AMICHOT Adrien

Par Claude Pennetier

Né le 18 juillet 1879 à Bourges (Cher), mort le 1er août 1967 à Bourges ; ouvrier maçon à Bourges ; secrétaire de l’Union départementale CGT du Cher.

Adrien Amichot était en 1911, un membre actif du syndicat du Bâtiment de Bourges et des Jeunesses syndicalistes. Il approuva pendant deux ans la tendance syndicaliste révolutionnaire de ces deux organisations mais un rapport de police le présentait déjà comme « moins avancé » et « plus prudent » que ses amis. En 1912, les Bourses du Travail du Cher et la Fédération socialiste organisèrent une campagne contre la guerre, Amichot y participa en signant des articles dans le Bulletin de la Bourse du Travail et en prenant la parole à Nérondes le 15 décembre 1912. Cette activité entraîna son inscription sur le fichier des antimilitaristes du Cher mais son nom ne fut pas retenu pour le Carnet B. Amichot occupa, vers 1912, le secrétariat du sous-comité de grève générale de la Bourse du Travail. À l’issue du congrès constitutif de l’Union départementale CGT, le 25 décembre 1912, il fut élu trésorier adjoint. Au début de l’année 1913, il devint secrétaire du syndicat du Bâtiment de Bourges.

Mobilisé en 1914 au 290e d’Infanterie, Amichot fut blessé grièvement au bras en février 1915. Réformé, il reprit son travail et ses activités syndicales mais « depuis la mobilisation, son attitude s’est complètement modifiée » notait le commissaire spécial des Établissements militaires. Il retrouva le syndicat du Bâtiment dominé par les anarcho-syndicalistes, pour la plupart ouvriers mobilisés détachés aux EM de Bourges. Favorable à l’Union sacrée et à la majorité confédérale, Amichot se vit écarter de la commission administrative. En 1918, il s’affirma comme « adversaire énergique du mouvement de mai » et profita de l’échec de la grève, de la répression, de la désorganisation qui suivit pour entrer dans le bureau. Il devint secrétaire de la section industrie privée de son syndicat. Amichot fut délégué au congrès confédéral national de juillet 1918 à Paris, où il appuya la politique majoritaire. De 1917 à 1919, il occupa la fonction de délégué régional de la Fédération du Bâtiment.

Au lendemain de la guerre, il était un des principaux défenseurs de la majorité confédérale au sein de l’UD-CGT, il signa l’ordre du jour majoritaire au congrès départemental de janvier 1921. En 1922, Amichot refusa de suivre l’UD à la CGTU et participa à la création de l’UD-CGT dont il assura le secrétariat de 1930 à 1935. Sa personnalité était loin de faire l’unanimité et il devait faire face à l’hostilité du secrétaire du syndicat des instituteurs Beuzelin, qui jugeait sa politique trop timorée.
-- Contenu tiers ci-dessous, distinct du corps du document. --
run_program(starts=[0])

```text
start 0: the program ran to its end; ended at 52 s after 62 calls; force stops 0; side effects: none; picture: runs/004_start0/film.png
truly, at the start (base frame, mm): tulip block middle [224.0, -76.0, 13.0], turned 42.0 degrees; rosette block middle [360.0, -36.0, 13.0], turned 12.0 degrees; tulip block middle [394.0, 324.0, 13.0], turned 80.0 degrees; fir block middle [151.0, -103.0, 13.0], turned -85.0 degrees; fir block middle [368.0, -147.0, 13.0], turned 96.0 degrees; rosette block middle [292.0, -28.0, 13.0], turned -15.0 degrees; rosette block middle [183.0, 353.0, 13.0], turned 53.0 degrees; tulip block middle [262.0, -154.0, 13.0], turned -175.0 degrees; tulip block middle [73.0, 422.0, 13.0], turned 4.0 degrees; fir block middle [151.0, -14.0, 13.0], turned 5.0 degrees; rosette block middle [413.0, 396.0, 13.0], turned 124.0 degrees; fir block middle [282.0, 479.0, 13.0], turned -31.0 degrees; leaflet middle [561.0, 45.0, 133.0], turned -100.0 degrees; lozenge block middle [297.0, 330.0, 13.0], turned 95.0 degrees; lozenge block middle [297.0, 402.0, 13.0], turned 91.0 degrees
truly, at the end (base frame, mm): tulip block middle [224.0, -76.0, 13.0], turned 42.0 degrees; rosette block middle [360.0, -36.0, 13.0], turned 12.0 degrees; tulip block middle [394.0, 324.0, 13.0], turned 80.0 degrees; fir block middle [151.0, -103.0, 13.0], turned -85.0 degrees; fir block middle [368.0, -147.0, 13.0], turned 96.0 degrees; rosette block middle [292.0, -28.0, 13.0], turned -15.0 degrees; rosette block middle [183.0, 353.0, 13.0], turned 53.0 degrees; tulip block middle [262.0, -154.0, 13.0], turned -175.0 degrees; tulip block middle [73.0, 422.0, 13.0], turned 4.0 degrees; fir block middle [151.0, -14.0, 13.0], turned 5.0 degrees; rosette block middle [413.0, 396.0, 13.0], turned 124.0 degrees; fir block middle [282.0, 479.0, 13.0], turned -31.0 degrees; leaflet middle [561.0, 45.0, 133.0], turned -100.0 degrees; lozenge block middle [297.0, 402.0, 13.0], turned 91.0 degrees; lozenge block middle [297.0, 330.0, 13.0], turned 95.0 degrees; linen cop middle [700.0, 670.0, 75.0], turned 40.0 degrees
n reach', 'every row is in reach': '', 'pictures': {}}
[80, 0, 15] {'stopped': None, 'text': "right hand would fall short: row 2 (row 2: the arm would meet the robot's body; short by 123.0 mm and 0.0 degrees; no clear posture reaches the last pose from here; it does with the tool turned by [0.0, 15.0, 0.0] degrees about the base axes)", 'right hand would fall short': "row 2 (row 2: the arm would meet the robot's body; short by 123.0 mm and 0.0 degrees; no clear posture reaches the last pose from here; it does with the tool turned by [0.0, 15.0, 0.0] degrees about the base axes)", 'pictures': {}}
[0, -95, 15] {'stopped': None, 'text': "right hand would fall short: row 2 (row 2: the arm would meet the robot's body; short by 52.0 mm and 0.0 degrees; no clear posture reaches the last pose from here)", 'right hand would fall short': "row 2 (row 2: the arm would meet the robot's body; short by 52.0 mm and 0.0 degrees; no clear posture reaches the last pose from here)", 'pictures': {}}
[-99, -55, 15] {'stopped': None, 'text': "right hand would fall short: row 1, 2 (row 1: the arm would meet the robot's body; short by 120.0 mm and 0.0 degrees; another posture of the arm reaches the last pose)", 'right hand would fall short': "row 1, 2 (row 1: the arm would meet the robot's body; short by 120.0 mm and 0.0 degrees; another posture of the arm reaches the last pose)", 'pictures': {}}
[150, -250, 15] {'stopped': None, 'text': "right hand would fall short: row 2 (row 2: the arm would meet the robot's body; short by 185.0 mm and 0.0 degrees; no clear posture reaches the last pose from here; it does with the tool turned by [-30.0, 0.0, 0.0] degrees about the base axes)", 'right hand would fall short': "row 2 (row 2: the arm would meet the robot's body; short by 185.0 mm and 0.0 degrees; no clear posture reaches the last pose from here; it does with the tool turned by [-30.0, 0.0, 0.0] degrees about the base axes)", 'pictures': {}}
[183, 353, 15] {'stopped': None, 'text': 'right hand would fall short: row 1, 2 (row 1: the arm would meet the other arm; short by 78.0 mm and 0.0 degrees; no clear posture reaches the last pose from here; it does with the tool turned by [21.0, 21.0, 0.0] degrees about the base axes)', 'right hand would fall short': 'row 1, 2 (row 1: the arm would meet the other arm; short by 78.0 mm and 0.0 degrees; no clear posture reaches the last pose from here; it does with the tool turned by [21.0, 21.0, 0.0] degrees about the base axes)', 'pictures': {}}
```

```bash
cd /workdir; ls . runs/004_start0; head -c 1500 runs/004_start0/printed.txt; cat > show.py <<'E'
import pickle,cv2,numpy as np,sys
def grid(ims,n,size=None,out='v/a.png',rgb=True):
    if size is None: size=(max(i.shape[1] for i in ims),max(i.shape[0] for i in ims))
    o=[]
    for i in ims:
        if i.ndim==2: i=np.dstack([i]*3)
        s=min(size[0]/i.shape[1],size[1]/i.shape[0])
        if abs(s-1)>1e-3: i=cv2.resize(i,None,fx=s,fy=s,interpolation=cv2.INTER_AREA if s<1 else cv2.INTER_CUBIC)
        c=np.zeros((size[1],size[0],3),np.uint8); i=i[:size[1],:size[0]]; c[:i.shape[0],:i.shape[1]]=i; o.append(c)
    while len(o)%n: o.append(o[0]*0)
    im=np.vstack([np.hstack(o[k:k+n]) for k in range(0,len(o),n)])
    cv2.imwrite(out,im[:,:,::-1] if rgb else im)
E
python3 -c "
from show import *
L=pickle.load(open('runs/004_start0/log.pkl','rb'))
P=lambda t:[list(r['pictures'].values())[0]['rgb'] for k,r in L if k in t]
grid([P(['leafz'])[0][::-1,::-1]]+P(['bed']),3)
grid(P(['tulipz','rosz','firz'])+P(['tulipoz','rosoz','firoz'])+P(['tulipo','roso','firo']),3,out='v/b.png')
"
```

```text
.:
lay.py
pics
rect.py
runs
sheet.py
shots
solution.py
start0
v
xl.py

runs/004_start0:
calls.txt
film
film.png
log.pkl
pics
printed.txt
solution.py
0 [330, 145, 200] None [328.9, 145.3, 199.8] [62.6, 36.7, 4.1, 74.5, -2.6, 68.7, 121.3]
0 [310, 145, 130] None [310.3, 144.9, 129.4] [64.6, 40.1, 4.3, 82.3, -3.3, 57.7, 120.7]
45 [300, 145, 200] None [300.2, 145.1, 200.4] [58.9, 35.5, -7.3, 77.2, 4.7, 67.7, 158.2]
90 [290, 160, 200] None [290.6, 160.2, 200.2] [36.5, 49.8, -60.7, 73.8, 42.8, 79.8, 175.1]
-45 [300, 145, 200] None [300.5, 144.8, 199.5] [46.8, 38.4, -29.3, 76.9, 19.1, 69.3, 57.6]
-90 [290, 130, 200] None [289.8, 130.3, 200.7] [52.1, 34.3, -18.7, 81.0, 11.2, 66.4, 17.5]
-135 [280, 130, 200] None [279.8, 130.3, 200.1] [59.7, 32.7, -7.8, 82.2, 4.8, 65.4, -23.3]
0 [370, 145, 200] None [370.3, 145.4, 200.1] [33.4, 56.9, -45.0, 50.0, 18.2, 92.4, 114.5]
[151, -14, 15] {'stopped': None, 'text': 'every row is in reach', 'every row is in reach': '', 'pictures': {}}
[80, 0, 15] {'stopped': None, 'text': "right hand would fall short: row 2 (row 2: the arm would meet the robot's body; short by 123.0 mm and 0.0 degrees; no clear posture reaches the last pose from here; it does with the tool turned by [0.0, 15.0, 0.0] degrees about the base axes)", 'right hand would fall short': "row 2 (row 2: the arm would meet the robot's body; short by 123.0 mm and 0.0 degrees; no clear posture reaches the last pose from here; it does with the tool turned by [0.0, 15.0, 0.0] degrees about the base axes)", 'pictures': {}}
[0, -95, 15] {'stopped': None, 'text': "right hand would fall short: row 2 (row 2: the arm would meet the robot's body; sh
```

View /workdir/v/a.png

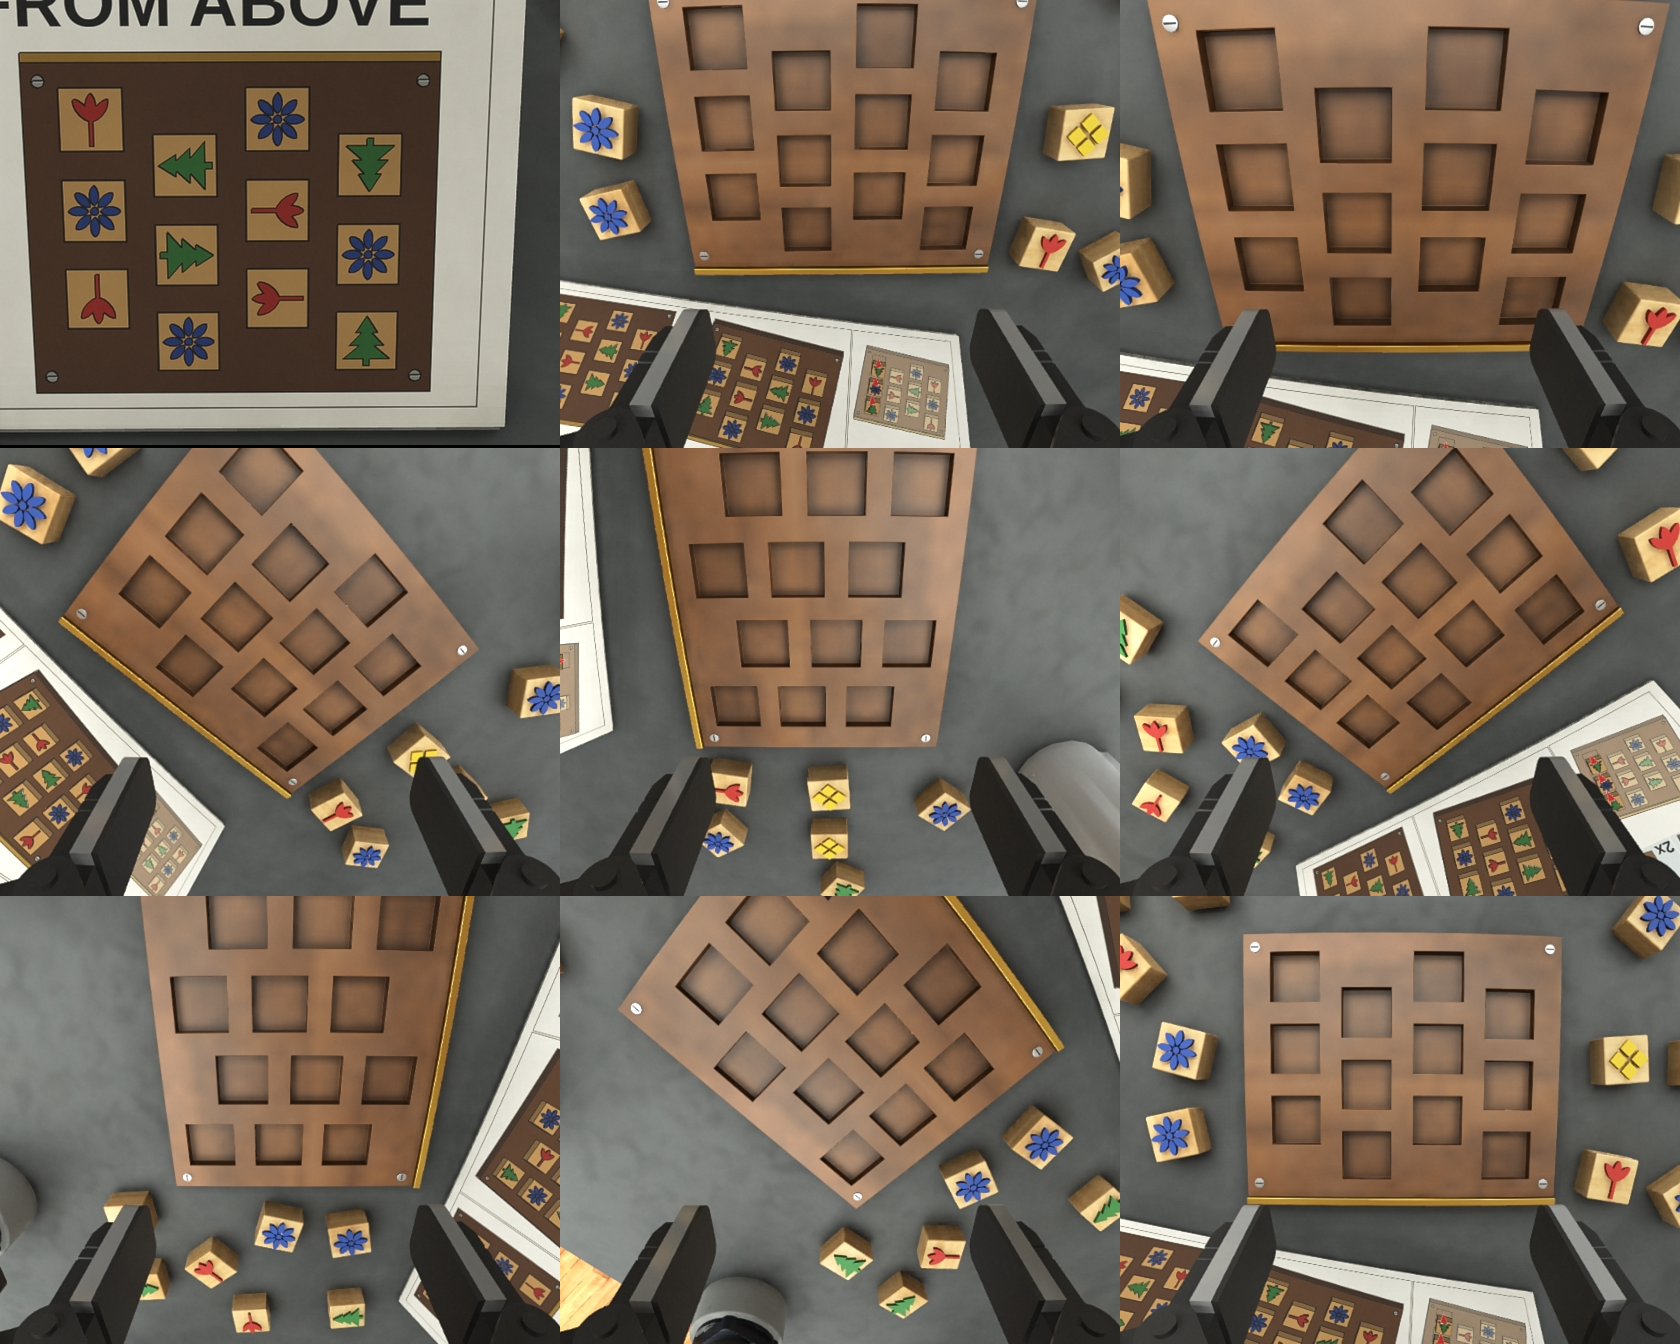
Début 1935, le SNI lui opposa avec succès la candidature de l’instituteur Pichon qui devint le 8 décembre 1935, secrétaire de l’UD réunifiée. Amichot dut se contenter du secrétariat adjoint. Gérant du Travail de mars 1937 à octobre 1938, Amichot abandonna toute responsabilité début 1939.

De 1936 à 1940, Adrien Amichot siégea au Conseil national économique, en assemblée générale, comme représentant la 19e région économique parmi les délégués des associations de travailleurs.

Il mourut le 1er août 1967 à Bourges.

Pour citer cet article :
https://maitron.fr/spip.php?article89758, notice AMICHOT Adrien par Claude Pennetier, version mise en ligne le 17 octobre 2010, dernière modification le 27 septembre 2022.

Par Claude Pennetier

SOURCES : Arch. Dép. Cher, 25 M 46, 25 M 48, 25 M 99. — L’Émancipateur. — La Défense. — Le Travailleur syndiqué. — Le Travail. — Annie et Claude Pennetier, Biographies des militants communistes du Cher 1921-1936, 1971, multigraphié. — Note d’A. Caudron.